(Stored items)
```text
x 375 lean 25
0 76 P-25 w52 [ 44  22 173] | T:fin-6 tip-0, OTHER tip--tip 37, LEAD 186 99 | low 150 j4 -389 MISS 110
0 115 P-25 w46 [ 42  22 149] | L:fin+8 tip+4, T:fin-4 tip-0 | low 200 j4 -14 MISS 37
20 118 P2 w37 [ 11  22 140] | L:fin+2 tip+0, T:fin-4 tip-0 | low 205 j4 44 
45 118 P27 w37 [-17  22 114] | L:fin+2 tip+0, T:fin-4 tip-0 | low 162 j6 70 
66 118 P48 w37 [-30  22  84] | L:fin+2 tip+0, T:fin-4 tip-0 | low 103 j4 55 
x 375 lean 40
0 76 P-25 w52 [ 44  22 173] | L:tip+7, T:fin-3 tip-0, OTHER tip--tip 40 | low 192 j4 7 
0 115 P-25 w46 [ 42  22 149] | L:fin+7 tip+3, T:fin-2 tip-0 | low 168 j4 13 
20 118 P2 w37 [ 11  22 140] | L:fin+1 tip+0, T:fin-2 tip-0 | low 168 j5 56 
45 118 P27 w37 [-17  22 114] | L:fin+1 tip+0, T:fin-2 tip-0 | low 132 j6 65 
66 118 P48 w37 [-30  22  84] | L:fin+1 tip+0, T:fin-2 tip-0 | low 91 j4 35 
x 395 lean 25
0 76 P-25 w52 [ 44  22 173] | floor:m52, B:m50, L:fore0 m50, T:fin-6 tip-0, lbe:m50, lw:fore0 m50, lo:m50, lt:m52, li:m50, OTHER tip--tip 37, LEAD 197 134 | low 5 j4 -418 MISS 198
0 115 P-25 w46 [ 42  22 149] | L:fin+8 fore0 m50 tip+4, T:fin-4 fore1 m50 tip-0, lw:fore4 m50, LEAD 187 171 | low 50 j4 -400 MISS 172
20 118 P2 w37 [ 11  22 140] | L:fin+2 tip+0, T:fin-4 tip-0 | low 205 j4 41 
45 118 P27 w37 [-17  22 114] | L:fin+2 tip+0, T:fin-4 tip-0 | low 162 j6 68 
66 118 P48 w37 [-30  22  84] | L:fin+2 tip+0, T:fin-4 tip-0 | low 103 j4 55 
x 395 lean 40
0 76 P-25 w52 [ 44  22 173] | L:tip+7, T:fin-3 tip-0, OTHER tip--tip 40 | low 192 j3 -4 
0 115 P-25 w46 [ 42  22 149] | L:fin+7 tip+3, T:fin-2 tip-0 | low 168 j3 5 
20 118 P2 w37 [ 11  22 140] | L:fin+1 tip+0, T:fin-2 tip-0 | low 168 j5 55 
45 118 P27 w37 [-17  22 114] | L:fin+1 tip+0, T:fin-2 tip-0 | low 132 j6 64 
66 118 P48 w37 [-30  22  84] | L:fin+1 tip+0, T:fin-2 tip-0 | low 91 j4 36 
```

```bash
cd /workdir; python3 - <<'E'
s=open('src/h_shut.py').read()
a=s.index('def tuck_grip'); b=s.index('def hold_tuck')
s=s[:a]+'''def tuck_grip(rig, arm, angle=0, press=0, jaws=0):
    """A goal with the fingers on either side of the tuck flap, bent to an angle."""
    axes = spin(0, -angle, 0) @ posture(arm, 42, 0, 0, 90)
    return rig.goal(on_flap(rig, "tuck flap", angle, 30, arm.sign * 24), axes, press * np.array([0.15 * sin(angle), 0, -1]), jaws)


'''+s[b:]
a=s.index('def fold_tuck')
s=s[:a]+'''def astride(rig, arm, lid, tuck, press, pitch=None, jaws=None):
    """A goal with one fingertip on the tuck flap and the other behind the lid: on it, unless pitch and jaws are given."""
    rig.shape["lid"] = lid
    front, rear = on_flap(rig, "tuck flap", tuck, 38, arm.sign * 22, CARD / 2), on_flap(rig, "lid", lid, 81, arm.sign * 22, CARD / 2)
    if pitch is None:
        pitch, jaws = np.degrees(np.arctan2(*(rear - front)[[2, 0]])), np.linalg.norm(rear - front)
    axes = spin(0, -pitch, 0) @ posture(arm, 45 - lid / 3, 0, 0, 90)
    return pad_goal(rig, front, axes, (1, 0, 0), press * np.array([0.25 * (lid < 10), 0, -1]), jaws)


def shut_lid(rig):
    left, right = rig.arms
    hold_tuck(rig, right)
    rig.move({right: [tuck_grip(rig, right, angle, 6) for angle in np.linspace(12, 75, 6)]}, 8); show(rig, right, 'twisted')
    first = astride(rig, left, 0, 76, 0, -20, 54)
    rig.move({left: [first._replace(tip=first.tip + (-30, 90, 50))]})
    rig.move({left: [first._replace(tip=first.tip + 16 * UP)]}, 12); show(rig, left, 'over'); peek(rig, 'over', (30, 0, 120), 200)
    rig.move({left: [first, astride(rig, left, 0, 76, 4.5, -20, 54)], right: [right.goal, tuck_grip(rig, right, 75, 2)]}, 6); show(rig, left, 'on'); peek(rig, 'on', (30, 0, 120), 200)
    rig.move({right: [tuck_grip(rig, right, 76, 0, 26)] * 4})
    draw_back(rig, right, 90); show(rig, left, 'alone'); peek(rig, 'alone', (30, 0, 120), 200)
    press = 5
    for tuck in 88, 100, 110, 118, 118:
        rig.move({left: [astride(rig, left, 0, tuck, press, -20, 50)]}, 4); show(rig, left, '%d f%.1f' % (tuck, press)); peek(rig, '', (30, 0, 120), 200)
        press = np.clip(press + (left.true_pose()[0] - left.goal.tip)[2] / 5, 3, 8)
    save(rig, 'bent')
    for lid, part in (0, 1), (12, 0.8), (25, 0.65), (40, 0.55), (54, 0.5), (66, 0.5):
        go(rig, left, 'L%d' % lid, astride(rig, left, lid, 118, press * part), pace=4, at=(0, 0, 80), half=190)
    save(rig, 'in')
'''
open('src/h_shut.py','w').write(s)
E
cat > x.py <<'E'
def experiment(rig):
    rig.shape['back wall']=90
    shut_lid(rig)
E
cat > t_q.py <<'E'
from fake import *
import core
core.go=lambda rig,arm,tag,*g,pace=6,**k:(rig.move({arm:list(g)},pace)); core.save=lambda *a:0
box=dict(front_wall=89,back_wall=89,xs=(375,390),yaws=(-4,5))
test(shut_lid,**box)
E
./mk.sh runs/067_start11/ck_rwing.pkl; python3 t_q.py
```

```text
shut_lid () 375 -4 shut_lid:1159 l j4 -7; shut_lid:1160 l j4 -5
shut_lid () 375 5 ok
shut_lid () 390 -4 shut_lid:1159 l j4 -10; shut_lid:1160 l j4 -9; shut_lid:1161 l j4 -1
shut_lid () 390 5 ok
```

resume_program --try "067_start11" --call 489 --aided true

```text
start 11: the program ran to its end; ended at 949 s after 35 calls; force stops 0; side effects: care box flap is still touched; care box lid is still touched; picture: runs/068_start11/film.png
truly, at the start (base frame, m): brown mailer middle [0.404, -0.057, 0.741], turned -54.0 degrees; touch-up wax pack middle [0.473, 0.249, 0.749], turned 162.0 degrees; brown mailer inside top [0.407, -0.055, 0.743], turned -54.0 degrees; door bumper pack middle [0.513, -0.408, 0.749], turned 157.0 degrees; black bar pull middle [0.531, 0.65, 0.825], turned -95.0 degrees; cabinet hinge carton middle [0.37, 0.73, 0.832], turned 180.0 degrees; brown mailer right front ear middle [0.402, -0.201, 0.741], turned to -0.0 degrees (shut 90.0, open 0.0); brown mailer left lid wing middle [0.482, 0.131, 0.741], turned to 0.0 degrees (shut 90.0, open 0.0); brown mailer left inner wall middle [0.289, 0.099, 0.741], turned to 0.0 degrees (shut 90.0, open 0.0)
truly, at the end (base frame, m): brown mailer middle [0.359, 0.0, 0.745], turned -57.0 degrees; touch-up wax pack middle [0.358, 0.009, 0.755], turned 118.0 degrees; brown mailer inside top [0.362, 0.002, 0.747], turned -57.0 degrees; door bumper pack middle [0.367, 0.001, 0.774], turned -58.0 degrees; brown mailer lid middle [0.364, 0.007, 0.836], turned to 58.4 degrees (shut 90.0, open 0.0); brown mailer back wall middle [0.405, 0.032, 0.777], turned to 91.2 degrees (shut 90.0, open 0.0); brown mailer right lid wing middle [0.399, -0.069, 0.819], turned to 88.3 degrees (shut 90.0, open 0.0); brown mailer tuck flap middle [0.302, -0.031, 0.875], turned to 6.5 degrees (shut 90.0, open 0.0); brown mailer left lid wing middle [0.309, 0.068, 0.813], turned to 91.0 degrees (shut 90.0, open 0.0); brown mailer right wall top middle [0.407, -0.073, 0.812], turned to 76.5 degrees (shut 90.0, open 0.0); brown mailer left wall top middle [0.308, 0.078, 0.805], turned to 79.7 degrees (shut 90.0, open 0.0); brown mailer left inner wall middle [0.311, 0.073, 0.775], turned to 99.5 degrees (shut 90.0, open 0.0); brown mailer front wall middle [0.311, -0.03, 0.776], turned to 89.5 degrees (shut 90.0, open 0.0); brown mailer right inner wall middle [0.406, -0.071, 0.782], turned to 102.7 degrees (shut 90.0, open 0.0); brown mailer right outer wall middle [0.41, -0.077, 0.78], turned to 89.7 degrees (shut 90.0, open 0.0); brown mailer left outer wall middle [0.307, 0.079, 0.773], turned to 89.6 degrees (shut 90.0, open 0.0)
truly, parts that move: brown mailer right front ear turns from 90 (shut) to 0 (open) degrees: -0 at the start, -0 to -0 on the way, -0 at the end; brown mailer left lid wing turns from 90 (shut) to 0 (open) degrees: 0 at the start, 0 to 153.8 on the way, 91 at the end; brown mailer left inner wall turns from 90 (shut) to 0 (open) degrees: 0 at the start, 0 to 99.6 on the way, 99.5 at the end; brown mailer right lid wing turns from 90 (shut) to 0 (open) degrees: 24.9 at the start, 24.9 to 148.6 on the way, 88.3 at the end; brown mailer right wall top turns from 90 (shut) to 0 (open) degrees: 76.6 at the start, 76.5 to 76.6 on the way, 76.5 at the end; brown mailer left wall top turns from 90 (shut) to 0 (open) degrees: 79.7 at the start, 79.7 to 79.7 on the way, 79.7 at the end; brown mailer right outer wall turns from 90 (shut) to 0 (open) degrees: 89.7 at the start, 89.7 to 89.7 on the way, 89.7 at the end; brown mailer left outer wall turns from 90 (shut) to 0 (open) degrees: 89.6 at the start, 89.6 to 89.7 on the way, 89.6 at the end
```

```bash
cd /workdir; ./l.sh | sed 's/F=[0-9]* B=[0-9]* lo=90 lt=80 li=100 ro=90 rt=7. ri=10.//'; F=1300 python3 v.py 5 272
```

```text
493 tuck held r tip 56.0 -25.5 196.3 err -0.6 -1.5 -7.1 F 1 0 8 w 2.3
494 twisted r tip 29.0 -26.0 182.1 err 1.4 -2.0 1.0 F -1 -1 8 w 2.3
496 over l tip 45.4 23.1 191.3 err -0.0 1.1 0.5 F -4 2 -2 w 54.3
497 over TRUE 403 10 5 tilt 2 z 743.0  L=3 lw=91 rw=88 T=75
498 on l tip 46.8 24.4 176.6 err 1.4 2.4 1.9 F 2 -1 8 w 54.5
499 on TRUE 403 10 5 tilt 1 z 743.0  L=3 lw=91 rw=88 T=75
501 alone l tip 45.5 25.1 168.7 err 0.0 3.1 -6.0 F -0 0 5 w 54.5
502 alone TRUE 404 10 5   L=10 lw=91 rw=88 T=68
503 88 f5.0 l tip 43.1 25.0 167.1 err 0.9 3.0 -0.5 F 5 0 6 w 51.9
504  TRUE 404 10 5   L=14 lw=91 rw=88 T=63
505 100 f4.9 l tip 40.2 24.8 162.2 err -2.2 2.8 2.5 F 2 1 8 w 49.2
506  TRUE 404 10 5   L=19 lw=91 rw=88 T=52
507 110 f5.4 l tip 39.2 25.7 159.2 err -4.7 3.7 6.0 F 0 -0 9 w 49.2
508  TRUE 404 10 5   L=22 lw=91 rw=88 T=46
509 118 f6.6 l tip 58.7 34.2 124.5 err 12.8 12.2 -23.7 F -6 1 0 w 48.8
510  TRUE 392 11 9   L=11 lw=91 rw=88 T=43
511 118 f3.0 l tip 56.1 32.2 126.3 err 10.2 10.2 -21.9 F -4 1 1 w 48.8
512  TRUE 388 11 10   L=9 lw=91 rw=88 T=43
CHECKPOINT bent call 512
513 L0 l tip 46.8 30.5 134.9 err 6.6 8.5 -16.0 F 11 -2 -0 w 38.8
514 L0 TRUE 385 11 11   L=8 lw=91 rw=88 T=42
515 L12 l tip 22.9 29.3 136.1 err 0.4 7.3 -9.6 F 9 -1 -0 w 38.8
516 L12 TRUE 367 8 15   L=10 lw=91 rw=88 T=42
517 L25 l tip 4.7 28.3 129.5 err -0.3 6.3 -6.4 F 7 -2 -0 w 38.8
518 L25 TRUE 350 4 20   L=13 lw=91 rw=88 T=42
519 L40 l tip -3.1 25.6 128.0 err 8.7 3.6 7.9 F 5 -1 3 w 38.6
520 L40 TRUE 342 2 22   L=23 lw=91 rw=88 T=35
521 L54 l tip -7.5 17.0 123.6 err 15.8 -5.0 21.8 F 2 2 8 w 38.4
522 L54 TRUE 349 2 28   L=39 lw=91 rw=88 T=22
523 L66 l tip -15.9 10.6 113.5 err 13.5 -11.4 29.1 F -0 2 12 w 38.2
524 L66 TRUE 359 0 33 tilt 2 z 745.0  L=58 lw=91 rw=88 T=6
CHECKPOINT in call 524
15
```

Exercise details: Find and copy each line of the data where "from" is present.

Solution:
from fake import *
truly, parts that move: brown mailer right front ear turns from 90 (shut) to 0 (open) degrees: -0 at the start, -0 to -0 on the way, -0 at the end; brown mailer left lid wing turns from 90 (shut) to 0 (open) degrees: 0 at the start, 0 to 153.8 on the way, 91 at the end; brown mailer left inner wall turns from 90 (shut) to 0 (open) degrees: 0 at the start, 0 to 99.6 on the way, 99.5 at the end; brown mailer right lid wing turns from 90 (shut) to 0 (open) degrees: 24.9 at the start, 24.9 to 148.6 on the way, 88.3 at the end; brown mailer right wall top turns from 90 (shut) to 0 (open) degrees: 76.6 at the start, 76.5 to 76.6 on the way, 76.5 at the end; brown mailer left wall top turns from 90 (shut) to 0 (open) degrees: 79.7 at the start, 79.7 to 79.7 on the way, 79.7 at the end; brown mailer right outer wall turns from 90 (shut) to 0 (open) degrees: 89.7 at the start, 89.7 to 89.7 on the way, 89.7 at the end; brown mailer left outer wall turns from 90 (shut) to 0 (open) degrees: 89.6 at the start, 89.6 to 89.7 on the way, 89.6 at the end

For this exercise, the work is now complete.